The queen herself, CCSC President Patricia Granda-Malaver announced a further structuring of CCSC office hours, to allow Columbia students a more direct connection to their student council representatives, which will soon be publicized and added to the LionLink calendar. Additionally, Malaver explained potential efforts to turn the recently vacated brownstone on W 114th into a community for POC students within the Columbia community, as opposed to the traditional SIC structure.
Beyond general body updates, Gender and Sexuality representative Kwolanne Felix spoke about the possibility of creating a variety of task forces related to identities represented in CCSC (i.e. sexuality, first income students, international, etc.), which would allow Columbia students to sit on standing committees as student advocates for the entirety of the CC student body. Debate continued relating to how conflicts and coalition-building can be structured through CCSC, with the general consensus focused upon the importance of collaboration to celebrating student identity. Alumni Affairs representative Yasna Vismale suggested that alumni resources, as well as alumni existing within particular identities, might be a crucial piece of support in this journey towards fundraising and support of these task forces.
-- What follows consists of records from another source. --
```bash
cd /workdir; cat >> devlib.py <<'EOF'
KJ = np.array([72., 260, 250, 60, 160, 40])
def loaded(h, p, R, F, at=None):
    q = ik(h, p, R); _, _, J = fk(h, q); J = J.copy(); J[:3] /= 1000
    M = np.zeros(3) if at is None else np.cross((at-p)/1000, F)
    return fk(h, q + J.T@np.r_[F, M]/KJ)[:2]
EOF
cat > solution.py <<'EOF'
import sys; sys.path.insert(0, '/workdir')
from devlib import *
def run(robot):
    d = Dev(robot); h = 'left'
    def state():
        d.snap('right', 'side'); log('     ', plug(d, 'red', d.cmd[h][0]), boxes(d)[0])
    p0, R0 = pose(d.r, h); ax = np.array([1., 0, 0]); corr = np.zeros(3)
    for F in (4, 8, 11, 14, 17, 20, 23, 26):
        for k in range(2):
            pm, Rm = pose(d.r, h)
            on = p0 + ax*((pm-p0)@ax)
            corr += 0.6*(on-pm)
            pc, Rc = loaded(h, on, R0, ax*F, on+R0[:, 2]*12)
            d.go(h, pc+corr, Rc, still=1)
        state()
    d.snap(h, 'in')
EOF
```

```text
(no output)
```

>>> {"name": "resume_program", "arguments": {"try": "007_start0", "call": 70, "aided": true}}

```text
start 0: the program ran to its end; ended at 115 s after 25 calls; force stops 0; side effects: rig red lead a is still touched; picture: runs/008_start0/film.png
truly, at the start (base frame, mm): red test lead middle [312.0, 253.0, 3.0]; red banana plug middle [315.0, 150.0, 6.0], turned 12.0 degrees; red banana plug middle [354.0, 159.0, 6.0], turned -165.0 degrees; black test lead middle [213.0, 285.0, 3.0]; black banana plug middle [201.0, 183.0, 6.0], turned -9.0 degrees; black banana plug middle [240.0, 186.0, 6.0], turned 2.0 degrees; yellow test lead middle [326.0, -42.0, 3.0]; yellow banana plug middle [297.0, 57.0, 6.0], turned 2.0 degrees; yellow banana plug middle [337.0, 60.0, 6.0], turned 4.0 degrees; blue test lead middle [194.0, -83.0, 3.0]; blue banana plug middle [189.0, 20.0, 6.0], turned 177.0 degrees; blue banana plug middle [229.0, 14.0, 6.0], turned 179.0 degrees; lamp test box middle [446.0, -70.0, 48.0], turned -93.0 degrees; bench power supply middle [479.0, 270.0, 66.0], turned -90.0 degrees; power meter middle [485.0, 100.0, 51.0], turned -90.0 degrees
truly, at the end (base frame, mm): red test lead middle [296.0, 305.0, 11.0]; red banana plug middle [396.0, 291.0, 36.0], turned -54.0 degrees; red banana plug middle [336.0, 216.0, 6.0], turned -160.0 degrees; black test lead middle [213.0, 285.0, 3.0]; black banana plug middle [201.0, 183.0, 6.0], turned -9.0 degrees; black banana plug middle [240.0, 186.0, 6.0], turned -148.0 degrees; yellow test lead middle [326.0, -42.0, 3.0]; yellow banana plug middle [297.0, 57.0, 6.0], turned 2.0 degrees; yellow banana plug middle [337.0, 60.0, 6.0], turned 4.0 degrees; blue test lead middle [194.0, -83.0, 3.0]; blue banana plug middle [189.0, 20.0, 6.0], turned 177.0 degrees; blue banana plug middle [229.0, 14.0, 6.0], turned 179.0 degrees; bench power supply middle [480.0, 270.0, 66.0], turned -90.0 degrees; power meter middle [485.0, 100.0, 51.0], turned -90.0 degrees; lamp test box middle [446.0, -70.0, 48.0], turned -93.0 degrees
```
Felix, an absolute force to be reckoned with tonight, also spoke about the crucial nature of student engagement to the furthered understanding of community-building at Columbia, in order to foster collaborative discussion on policy (as opposed to the intimidation that can be inherent in meetings with At-Large representatives).
Following this discussion, a representative and advocate for the formal recognition of Indigenous Peoples’ Day came forward, asking for a release of a statement officially supporting this resolution by CCSC. The representative explained that this resolution is already highly supported by the majority of Columbia faculty and students.